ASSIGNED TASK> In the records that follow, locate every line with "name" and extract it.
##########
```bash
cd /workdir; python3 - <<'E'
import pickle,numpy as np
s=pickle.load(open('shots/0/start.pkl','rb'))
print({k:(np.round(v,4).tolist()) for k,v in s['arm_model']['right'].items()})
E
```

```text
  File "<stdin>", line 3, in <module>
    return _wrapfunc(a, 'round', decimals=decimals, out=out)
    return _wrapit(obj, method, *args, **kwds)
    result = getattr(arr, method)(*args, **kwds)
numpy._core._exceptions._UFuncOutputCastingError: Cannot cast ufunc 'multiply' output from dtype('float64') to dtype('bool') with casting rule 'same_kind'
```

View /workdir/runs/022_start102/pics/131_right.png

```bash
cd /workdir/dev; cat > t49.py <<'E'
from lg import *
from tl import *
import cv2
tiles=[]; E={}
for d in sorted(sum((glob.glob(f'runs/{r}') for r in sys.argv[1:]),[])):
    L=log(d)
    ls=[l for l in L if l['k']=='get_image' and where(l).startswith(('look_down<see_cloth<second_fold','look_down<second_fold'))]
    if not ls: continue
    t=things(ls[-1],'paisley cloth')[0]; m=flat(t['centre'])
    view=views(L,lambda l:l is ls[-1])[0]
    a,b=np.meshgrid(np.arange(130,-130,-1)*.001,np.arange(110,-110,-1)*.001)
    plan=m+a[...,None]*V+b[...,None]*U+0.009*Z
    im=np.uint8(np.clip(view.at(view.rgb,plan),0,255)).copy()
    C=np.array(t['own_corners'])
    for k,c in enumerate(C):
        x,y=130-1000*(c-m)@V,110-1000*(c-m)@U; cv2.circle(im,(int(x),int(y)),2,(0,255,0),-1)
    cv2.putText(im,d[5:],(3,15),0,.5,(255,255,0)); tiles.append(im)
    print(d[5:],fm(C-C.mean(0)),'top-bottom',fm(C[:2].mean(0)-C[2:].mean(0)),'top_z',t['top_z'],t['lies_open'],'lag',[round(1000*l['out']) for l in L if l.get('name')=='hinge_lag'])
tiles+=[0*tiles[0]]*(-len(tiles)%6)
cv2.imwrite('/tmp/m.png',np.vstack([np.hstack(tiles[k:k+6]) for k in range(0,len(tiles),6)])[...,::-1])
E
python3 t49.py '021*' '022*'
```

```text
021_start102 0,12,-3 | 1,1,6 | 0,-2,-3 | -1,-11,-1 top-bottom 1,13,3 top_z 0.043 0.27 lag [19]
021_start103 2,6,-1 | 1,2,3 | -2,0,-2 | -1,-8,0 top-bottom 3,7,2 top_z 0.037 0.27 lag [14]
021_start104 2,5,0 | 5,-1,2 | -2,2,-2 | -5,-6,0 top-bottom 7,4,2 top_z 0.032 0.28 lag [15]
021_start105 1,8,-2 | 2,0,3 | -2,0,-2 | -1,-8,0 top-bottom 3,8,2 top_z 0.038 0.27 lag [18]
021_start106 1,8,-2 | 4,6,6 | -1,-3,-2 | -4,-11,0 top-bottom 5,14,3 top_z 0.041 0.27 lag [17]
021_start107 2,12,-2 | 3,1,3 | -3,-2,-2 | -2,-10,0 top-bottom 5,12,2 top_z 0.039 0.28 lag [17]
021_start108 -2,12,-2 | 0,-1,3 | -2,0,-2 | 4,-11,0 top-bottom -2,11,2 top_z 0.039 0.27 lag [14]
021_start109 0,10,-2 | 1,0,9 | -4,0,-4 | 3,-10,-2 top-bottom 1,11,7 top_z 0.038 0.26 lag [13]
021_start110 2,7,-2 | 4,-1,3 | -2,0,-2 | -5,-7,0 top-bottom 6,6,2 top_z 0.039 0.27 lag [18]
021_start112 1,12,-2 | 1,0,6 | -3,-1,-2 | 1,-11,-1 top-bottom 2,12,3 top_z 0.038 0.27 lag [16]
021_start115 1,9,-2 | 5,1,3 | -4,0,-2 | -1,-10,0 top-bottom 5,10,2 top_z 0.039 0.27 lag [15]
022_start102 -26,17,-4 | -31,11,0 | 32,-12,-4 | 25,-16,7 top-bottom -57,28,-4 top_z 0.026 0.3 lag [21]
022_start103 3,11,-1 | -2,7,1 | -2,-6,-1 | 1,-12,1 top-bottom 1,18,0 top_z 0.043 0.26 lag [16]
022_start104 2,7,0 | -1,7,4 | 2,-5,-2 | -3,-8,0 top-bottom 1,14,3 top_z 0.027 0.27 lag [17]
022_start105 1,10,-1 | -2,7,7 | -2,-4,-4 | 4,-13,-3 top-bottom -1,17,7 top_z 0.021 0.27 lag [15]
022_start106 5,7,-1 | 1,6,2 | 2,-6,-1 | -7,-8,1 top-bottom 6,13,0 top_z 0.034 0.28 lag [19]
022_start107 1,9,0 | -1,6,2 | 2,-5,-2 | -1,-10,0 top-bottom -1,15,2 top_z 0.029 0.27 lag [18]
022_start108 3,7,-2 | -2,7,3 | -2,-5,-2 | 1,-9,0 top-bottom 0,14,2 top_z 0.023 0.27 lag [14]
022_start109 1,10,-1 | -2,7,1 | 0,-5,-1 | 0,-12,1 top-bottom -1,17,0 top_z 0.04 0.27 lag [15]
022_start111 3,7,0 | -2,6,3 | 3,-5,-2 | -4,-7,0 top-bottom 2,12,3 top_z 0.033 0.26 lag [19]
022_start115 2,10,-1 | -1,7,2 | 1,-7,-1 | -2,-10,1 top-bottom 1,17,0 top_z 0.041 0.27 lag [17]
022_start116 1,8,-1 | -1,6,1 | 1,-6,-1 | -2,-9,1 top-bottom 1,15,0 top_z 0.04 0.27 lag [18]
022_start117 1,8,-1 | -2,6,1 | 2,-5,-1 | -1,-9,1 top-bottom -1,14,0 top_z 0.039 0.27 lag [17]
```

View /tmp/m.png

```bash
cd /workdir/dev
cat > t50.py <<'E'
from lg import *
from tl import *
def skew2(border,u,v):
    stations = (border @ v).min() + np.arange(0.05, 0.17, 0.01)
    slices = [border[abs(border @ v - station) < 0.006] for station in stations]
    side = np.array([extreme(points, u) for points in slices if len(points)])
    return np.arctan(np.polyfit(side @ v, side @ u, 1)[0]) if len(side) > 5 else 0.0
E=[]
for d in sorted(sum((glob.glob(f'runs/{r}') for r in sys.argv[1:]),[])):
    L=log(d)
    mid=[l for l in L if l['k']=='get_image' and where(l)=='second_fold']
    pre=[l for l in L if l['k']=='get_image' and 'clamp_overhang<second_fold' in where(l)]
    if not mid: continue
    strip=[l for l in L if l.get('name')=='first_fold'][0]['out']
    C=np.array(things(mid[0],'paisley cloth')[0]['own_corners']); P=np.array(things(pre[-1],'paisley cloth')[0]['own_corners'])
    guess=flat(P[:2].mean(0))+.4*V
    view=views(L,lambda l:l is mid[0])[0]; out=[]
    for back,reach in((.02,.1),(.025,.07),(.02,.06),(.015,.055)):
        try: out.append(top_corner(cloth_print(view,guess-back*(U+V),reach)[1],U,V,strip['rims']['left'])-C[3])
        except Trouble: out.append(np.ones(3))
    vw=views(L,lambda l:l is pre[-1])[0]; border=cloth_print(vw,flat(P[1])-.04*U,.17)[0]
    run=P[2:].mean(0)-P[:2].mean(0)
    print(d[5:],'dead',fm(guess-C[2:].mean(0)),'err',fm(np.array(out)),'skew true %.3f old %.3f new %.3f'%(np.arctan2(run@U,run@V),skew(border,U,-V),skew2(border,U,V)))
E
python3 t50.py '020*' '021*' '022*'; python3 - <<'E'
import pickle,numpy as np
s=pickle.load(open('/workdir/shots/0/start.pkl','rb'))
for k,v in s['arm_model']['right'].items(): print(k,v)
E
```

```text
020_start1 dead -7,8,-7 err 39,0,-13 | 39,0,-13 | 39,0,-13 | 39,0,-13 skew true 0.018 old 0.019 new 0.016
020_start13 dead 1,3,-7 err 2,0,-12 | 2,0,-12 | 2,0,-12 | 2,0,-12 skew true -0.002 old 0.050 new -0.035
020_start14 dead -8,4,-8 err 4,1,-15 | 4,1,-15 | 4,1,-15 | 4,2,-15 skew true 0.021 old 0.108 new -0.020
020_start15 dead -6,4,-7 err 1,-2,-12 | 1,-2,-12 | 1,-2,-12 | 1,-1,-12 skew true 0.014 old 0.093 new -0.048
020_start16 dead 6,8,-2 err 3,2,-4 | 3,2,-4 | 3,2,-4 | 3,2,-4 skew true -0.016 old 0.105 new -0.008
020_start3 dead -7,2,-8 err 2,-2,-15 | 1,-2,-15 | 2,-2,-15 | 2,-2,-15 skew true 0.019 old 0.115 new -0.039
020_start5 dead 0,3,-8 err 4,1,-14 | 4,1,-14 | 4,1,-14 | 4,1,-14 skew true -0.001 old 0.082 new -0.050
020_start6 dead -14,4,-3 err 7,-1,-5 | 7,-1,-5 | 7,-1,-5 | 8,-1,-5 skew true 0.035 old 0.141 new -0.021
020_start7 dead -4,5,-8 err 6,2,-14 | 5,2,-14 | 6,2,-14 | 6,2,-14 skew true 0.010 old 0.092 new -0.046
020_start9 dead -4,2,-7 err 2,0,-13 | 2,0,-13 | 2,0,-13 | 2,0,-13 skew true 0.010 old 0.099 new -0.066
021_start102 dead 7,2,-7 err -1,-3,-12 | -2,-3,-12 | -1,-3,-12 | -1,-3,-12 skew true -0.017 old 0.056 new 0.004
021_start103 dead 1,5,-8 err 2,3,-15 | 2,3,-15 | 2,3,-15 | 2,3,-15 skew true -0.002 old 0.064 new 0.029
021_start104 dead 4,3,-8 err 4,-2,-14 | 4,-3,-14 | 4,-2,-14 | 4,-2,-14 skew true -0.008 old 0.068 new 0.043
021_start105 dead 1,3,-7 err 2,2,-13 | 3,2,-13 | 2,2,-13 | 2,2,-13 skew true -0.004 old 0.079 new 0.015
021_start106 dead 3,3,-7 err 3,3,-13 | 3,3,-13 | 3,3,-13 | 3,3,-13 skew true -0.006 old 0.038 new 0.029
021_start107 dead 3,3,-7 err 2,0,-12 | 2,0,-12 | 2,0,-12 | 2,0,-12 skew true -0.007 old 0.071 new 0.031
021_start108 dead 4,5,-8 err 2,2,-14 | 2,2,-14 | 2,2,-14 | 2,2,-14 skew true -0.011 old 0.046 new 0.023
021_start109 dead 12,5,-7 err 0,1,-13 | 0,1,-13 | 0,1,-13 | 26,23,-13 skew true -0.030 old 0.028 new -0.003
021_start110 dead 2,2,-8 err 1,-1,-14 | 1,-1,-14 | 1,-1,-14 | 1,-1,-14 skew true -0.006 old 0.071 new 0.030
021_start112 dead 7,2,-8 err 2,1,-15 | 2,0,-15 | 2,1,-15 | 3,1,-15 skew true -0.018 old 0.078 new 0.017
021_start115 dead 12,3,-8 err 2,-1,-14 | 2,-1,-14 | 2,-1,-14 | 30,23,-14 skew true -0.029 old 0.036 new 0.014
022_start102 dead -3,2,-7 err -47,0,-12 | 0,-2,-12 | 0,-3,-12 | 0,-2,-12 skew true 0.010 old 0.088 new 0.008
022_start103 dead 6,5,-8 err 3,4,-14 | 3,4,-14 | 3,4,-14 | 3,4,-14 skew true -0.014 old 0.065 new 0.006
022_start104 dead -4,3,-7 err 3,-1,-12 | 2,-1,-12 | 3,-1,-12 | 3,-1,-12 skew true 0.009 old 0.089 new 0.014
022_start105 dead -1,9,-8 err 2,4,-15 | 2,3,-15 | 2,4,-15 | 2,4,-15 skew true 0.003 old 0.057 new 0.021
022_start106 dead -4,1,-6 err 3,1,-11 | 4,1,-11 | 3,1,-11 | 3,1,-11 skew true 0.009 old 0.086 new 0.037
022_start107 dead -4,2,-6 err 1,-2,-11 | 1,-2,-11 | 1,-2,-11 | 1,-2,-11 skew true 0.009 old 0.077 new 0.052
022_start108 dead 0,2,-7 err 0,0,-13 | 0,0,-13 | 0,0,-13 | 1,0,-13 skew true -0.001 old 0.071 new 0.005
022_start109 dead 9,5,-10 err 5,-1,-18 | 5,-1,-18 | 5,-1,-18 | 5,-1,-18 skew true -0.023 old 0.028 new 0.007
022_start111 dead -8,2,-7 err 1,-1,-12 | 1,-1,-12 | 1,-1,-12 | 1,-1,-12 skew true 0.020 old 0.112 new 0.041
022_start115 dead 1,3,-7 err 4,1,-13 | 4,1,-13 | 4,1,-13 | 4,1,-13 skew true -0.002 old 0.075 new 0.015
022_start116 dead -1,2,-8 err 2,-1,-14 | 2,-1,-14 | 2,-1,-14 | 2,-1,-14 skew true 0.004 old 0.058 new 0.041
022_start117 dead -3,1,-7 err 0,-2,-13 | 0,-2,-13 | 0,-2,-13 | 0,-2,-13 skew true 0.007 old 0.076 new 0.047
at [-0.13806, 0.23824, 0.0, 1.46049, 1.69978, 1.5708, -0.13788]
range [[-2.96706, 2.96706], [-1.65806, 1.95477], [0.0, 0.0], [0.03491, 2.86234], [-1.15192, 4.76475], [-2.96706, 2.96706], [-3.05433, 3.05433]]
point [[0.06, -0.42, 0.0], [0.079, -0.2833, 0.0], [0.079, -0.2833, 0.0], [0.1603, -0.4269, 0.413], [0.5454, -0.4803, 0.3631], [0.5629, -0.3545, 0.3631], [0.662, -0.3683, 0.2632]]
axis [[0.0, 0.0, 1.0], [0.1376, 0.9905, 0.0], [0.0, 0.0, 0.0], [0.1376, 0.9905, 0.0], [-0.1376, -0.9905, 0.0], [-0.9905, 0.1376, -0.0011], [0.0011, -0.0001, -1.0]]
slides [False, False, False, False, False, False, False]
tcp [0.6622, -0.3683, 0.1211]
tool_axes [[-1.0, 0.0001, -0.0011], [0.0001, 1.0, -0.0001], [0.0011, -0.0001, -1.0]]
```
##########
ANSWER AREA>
    print(d[5:],fm(C-C.mean(0)),'top-bottom',fm(C[:2].mean(0)-C[2:].mean(0)),'top_z',t['top_z'],t['lies_open'],'lag',[round(1000*l['out']) for l in L if l.get('name')=='hinge_lag'])
    strip=[l for l in L if l.get('name')=='first_fold'][0]['out']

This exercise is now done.